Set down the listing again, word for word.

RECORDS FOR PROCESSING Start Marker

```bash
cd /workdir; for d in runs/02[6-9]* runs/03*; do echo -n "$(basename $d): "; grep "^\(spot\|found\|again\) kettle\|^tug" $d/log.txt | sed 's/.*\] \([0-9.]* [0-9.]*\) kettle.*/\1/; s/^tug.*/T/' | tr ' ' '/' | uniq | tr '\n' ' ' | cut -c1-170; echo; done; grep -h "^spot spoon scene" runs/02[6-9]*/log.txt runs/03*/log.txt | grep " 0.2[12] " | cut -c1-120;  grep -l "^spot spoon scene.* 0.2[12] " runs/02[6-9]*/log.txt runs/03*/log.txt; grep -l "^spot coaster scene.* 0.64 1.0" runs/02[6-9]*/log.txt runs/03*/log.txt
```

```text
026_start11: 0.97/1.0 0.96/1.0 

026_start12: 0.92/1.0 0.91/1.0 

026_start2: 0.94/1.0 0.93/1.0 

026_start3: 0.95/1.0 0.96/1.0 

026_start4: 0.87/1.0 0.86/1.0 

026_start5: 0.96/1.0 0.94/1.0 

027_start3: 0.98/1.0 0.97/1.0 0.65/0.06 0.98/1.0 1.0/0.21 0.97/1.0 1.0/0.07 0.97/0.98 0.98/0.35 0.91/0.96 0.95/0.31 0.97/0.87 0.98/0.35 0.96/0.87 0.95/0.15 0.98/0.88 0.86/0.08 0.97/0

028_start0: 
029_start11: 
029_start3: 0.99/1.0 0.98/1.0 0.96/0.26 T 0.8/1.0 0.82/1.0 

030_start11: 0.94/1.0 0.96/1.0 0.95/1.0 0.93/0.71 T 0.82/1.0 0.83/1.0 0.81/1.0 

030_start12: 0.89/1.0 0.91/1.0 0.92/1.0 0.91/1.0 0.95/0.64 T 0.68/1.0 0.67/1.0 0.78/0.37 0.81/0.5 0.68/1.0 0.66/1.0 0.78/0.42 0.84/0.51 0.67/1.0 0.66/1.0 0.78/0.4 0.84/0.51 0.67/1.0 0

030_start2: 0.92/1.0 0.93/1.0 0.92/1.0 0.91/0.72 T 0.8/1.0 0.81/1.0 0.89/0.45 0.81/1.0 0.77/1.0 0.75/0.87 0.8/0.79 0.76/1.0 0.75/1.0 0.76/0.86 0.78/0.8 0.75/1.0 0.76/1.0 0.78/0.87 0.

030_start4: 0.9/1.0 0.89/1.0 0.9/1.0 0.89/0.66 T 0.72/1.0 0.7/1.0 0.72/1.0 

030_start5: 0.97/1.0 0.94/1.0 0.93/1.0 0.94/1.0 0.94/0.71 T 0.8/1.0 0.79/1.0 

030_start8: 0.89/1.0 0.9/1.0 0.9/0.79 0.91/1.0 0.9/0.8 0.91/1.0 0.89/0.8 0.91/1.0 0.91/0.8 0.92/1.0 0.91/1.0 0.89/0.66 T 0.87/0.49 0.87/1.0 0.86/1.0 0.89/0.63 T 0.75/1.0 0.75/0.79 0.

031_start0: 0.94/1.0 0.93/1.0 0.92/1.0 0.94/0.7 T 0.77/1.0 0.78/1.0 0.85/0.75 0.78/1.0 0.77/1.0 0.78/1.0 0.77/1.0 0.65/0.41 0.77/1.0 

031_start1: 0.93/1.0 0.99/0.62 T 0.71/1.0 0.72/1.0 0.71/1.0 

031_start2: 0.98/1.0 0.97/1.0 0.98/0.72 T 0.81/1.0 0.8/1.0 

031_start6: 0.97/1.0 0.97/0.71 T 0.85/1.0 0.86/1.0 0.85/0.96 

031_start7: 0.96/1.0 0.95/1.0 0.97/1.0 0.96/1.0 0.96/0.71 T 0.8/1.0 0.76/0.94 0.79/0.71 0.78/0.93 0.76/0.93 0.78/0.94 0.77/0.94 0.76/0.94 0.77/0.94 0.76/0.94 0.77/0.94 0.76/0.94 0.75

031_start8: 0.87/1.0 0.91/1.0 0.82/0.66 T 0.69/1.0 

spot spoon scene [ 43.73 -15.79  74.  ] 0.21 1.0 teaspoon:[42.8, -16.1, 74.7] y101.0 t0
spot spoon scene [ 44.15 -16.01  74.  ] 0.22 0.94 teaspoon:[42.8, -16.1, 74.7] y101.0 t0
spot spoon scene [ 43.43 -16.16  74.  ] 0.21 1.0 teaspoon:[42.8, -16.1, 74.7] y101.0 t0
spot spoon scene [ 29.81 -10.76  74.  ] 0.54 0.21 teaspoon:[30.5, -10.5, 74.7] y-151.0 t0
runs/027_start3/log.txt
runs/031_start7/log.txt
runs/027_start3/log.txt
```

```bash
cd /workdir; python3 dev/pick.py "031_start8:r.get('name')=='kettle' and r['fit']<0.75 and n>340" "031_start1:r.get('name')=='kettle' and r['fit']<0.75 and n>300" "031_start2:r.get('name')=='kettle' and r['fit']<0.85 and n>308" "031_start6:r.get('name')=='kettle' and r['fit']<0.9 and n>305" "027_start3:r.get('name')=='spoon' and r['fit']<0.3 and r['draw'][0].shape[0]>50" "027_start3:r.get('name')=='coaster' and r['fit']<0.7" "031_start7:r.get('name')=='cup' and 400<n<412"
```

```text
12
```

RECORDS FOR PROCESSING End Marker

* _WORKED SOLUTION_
```bash
cd /workdir; for d in runs/02[6-9]* runs/03*; do echo -n "$(basename $d): "; grep "^\(spot\|found\|again\) kettle\|^tug" $d/log.txt | sed 's/.*\] \([0-9.]* [0-9.]*\) kettle.*/\1/; s/^tug.*/T/' | tr ' ' '/' | uniq | tr '\n' ' ' | cut -c1-170; echo; done; grep -h "^spot spoon scene" runs/02[6-9]*/log.txt runs/03*/log.txt | grep " 0.2[12] " | cut -c1-120;  grep -l "^spot spoon scene.* 0.2[12] " runs/02[6-9]*/log.txt runs/03*/log.txt; grep -l "^spot coaster scene.* 0.64 1.0" runs/02[6-9]*/log.txt runs/03*/log.txt
```

```text
026_start11: 0.97/1.0 0.96/1.0 

026_start12: 0.92/1.0 0.91/1.0 

026_start2: 0.94/1.0 0.93/1.0 

026_start3: 0.95/1.0 0.96/1.0 

026_start4: 0.87/1.0 0.86/1.0 

026_start5: 0.96/1.0 0.94/1.0 

027_start3: 0.98/1.0 0.97/1.0 0.65/0.06 0.98/1.0 1.0/0.21 0.97/1.0 1.0/0.07 0.97/0.98 0.98/0.35 0.91/0.96 0.95/0.31 0.97/0.87 0.98/0.35 0.96/0.87 0.95/0.15 0.98/0.88 0.86/0.08 0.97/0

028_start0: 
029_start11: 
029_start3: 0.99/1.0 0.98/1.0 0.96/0.26 T 0.8/1.0 0.82/1.0 

030_start11: 0.94/1.0 0.96/1.0 0.95/1.0 0.93/0.71 T 0.82/1.0 0.83/1.0 0.81/1.0 

030_start12: 0.89/1.0 0.91/1.0 0.92/1.0 0.91/1.0 0.95/0.64 T 0.68/1.0 0.67/1.0 0.78/0.37 0.81/0.5 0.68/1.0 0.66/1.0 0.78/0.42 0.84/0.51 0.67/1.0 0.66/1.0 0.78/0.4 0.84/0.51 0.67/1.0 0

030_start2: 0.92/1.0 0.93/1.0 0.92/1.0 0.91/0.72 T 0.8/1.0 0.81/1.0 0.89/0.45 0.81/1.0 0.77/1.0 0.75/0.87 0.8/0.79 0.76/1.0 0.75/1.0 0.76/0.86 0.78/0.8 0.75/1.0 0.76/1.0 0.78/0.87 0.

030_start4: 0.9/1.0 0.89/1.0 0.9/1.0 0.89/0.66 T 0.72/1.0 0.7/1.0 0.72/1.0 

030_start5: 0.97/1.0 0.94/1.0 0.93/1.0 0.94/1.0 0.94/0.71 T 0.8/1.0 0.79/1.0 

030_start8: 0.89/1.0 0.9/1.0 0.9/0.79 0.91/1.0 0.9/0.8 0.91/1.0 0.89/0.8 0.91/1.0 0.91/0.8 0.92/1.0 0.91/1.0 0.89/0.66 T 0.87/0.49 0.87/1.0 0.86/1.0 0.89/0.63 T 0.75/1.0 0.75/0.79 0.

031_start0: 0.94/1.0 0.93/1.0 0.92/1.0 0.94/0.7 T 0.77/1.0 0.78/1.0 0.85/0.75 0.78/1.0 0.77/1.0 0.78/1.0 0.77/1.0 0.65/0.41 0.77/1.0 

031_start1: 0.93/1.0 0.99/0.62 T 0.71/1.0 0.72/1.0 0.71/1.0 

031_start2: 0.98/1.0 0.97/1.0 0.98/0.72 T 0.81/1.0 0.8/1.0 

031_start6: 0.97/1.0 0.97/0.71 T 0.85/1.0 0.86/1.0 0.85/0.96 

031_start7: 0.96/1.0 0.95/1.0 0.97/1.0 0.96/1.0 0.96/0.71 T 0.8/1.0 0.76/0.94 0.79/0.71 0.78/0.93 0.76/0.93 0.78/0.94 0.77/0.94 0.76/0.94 0.77/0.94 0.76/0.94 0.77/0.94 0.76/0.94 0.75

031_start8: 0.87/1.0 0.91/1.0 0.82/0.66 T 0.69/1.0 

spot spoon scene [ 43.73 -15.79  74.  ] 0.21 1.0 teaspoon:[42.8, -16.1, 74.7] y101.0 t0
spot spoon scene [ 44.15 -16.01  74.  ] 0.22 0.94 teaspoon:[42.8, -16.1, 74.7] y101.0 t0
spot spoon scene [ 43.43 -16.16  74.  ] 0.21 1.0 teaspoon:[42.8, -16.1, 74.7] y101.0 t0
spot spoon scene [ 29.81 -10.76  74.  ] 0.54 0.21 teaspoon:[30.5, -10.5, 74.7] y-151.0 t0
runs/027_start3/log.txt
runs/031_start7/log.txt
runs/027_start3/log.txt
```

```bash
cd /workdir; python3 dev/pick.py "031_start8:r.get('name')=='kettle' and r['fit']<0.75 and n>340" "031_start1:r.get('name')=='kettle' and r['fit']<0.75 and n>300" "031_start2:r.get('name')=='kettle' and r['fit']<0.85 and n>308" "031_start6:r.get('name')=='kettle' and r['fit']<0.9 and n>305" "027_start3:r.get('name')=='spoon' and r['fit']<0.3 and r['draw'][0].shape[0]>50" "027_start3:r.get('name')=='coaster' and r['fit']<0.7" "031_start7:r.get('name')=='cup' and 400<n<412"
```

```text
12
```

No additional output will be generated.